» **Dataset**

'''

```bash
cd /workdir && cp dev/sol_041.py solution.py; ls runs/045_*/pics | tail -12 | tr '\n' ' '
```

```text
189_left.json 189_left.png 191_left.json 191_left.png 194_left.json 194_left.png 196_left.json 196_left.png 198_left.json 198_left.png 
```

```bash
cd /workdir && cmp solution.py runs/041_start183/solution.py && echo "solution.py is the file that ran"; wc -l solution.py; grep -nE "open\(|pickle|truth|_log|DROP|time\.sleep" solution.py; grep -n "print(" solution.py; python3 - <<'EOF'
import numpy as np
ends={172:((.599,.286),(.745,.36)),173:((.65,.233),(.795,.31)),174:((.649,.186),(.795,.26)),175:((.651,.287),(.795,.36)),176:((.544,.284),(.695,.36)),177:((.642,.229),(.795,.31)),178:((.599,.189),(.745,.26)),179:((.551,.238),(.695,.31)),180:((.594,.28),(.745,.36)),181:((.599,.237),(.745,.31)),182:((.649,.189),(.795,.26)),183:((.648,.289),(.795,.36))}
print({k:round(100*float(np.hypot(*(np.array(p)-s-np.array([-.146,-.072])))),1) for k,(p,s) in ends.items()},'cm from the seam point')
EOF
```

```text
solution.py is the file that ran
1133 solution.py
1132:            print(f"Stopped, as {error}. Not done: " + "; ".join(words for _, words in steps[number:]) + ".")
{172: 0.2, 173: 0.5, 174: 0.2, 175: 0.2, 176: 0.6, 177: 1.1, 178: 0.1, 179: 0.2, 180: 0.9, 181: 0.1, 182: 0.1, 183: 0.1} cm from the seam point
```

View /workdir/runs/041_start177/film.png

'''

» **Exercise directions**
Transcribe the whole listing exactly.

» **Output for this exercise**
```bash
cd /workdir && cp dev/sol_041.py solution.py; ls runs/045_*/pics | tail -12 | tr '\n' ' '
```

```text
189_left.json 189_left.png 191_left.json 191_left.png 194_left.json 194_left.png 196_left.json 196_left.png 198_left.json 198_left.png 
```

```bash
cd /workdir && cmp solution.py runs/041_start183/solution.py && echo "solution.py is the file that ran"; wc -l solution.py; grep -nE "open\(|pickle|truth|_log|DROP|time\.sleep" solution.py; grep -n "print(" solution.py; python3 - <<'EOF'
import numpy as np
ends={172:((.599,.286),(.745,.36)),173:((.65,.233),(.795,.31)),174:((.649,.186),(.795,.26)),175:((.651,.287),(.795,.36)),176:((.544,.284),(.695,.36)),177:((.642,.229),(.795,.31)),178:((.599,.189),(.745,.26)),179:((.551,.238),(.695,.31)),180:((.594,.28),(.745,.36)),181:((.599,.237),(.745,.31)),182:((.649,.189),(.795,.26)),183:((.648,.289),(.795,.36))}
print({k:round(100*float(np.hypot(*(np.array(p)-s-np.array([-.146,-.072])))),1) for k,(p,s) in ends.items()},'cm from the seam point')
EOF
```

```text
solution.py is the file that ran
1133 solution.py
1132:            print(f"Stopped, as {error}. Not done: " + "; ".join(words for _, words in steps[number:]) + ".")
{172: 0.2, 173: 0.5, 174: 0.2, 175: 0.2, 176: 0.6, 177: 1.1, 178: 0.1, 179: 0.2, 180: 0.9, 181: 0.1, 182: 0.1, 183: 0.1} cm from the seam point
```

View /workdir/runs/041_start177/film.png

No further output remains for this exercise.